The diagram shows the 2D sheet contorting to wrap itself around a ball. The sheet's autonomous movement is propelled by chemical reactions. Photo by Abhrajit Laskar
Jan. 3 (UPI) -- Scientists have developed a small shape-changing sheet that contorts in reaction to chemical catalysts. The microfluidic sheet can form 3D shapes and move autonomously in a reactant-filled fluid.
"Now we have this integrated system that utilizes a chemical reaction to activate the fluid motion that simultaneously transports a flexible object and 'sculpts' its shape, and it all happens autonomously," Anna C. Balazs, professor of chemical and petroleum engineering at the University of Pittsburgh, said in a news release.
The flexible sheet is as thin as a human hair. On its surface, scientists applied a coating of different catalysts. Reactants in the fluid react with the catalysts, causing the tiny 2D sheet to move and change shape.
"To best of our knowledge, this is the first time these catalytic chemical reactions have been applied to 2D sheets to generate flows that transform these sheets into mobile, 3D objects," Balazs said.
Scientists were able to control the succession of chemical reactions and resulting movements of the catalysts in such a way that the byproducts of early chemical reactions can influence subsequent reactions.
Different types and concentrations of catalysts and reactants can be used to produce different movements and allow the microfluidic sheet to perform different tasks.
In the lab, Pittsburgh engineers successfully programmed the sheet to wrap up an object, execute a flapping motion and tumble over surface-level obstacles.

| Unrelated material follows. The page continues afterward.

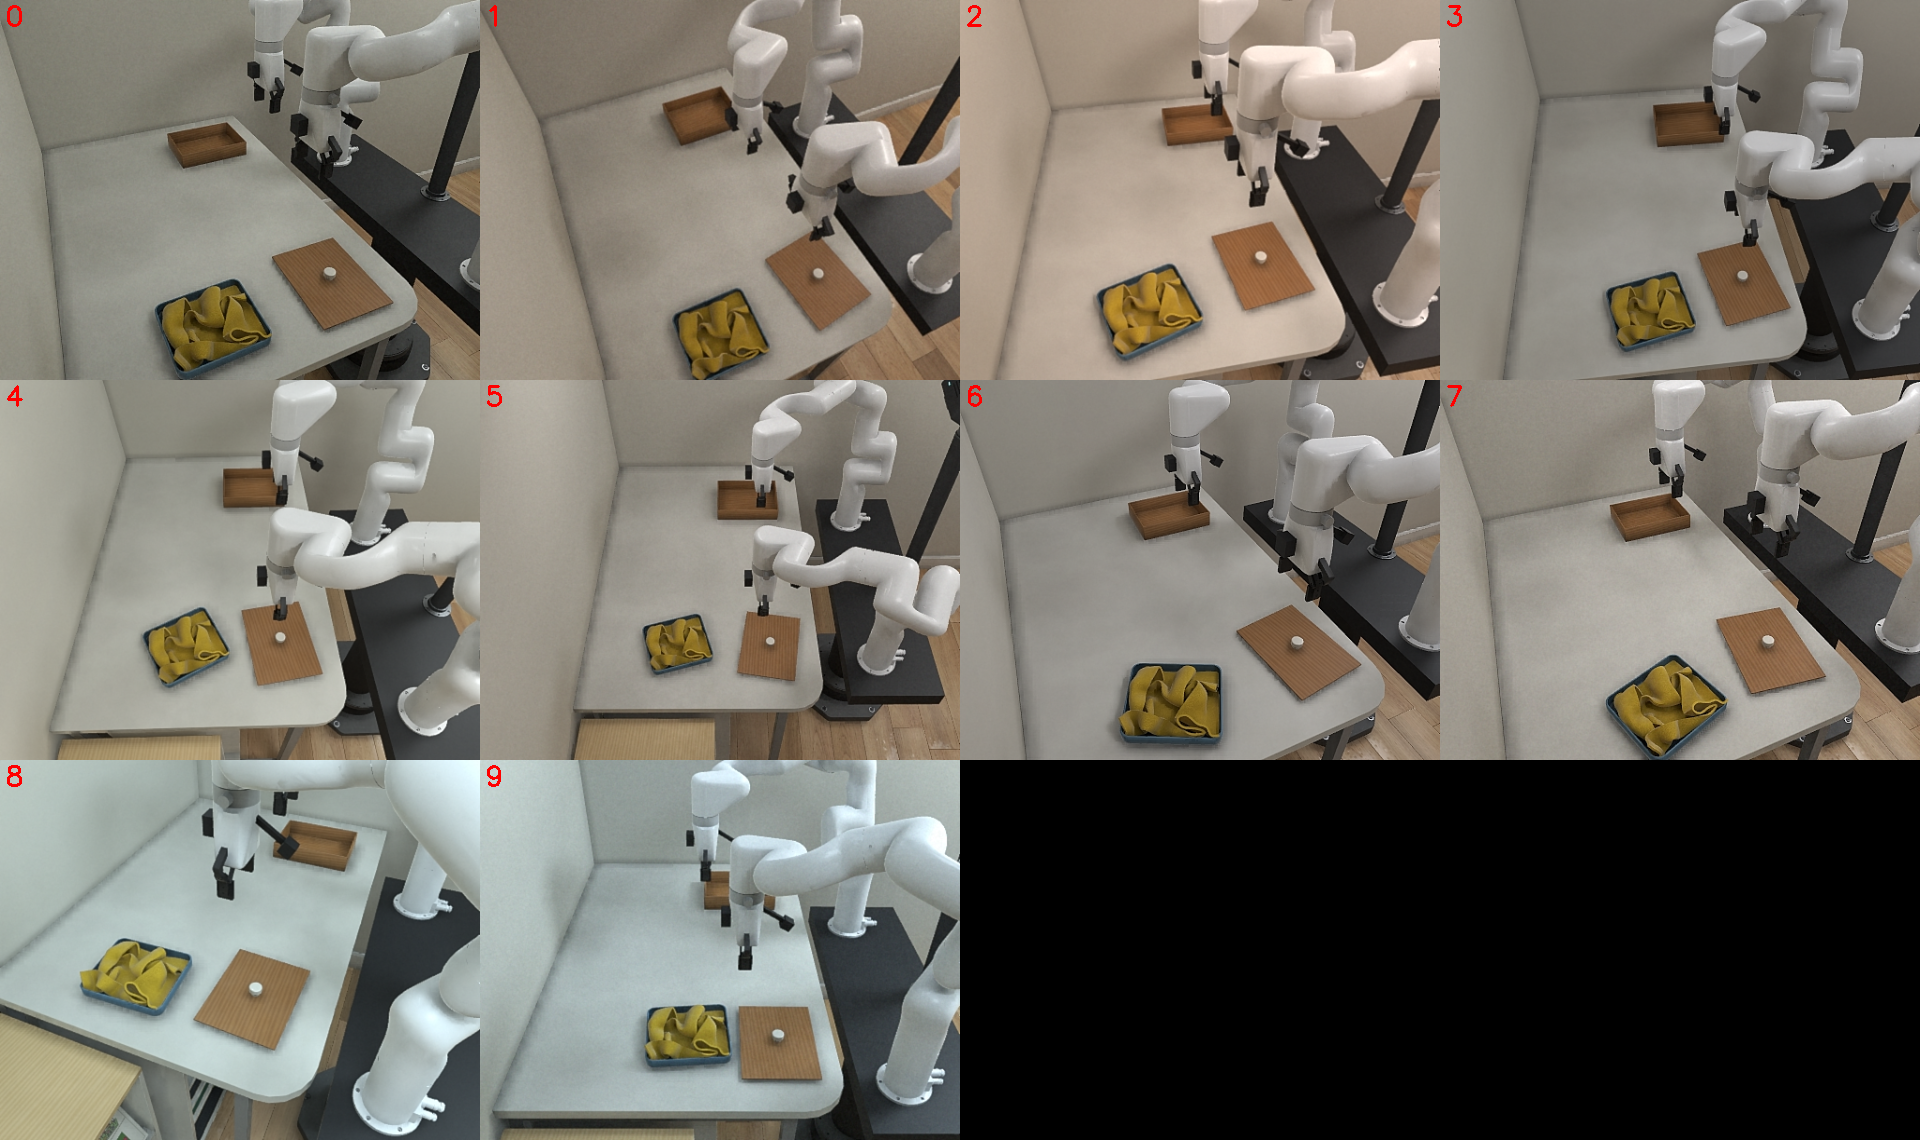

Researchers described their successes in the journal Science Advances.
"A microfluidic device that contains these active sheets can now perform vital functions, such as shuttling cargo, grabbing a soft, delicate object, or even creeping along to clean a surface," said post-doctoral associate Oleg E. Shklyaev.
In future experiments, researchers plan to combine multiple microfluidic sheets programmed to interact and self-organize, allowing for more elaborate and complex functionality.
"Also, by experimenting with different stimuli such as heat and light, we can design mobile, 3D micro-machines that adapt their shape and action to changes in the environment," Balazs said. "This level of responsive behavior is vital to creating the next generation of soft robotic devices."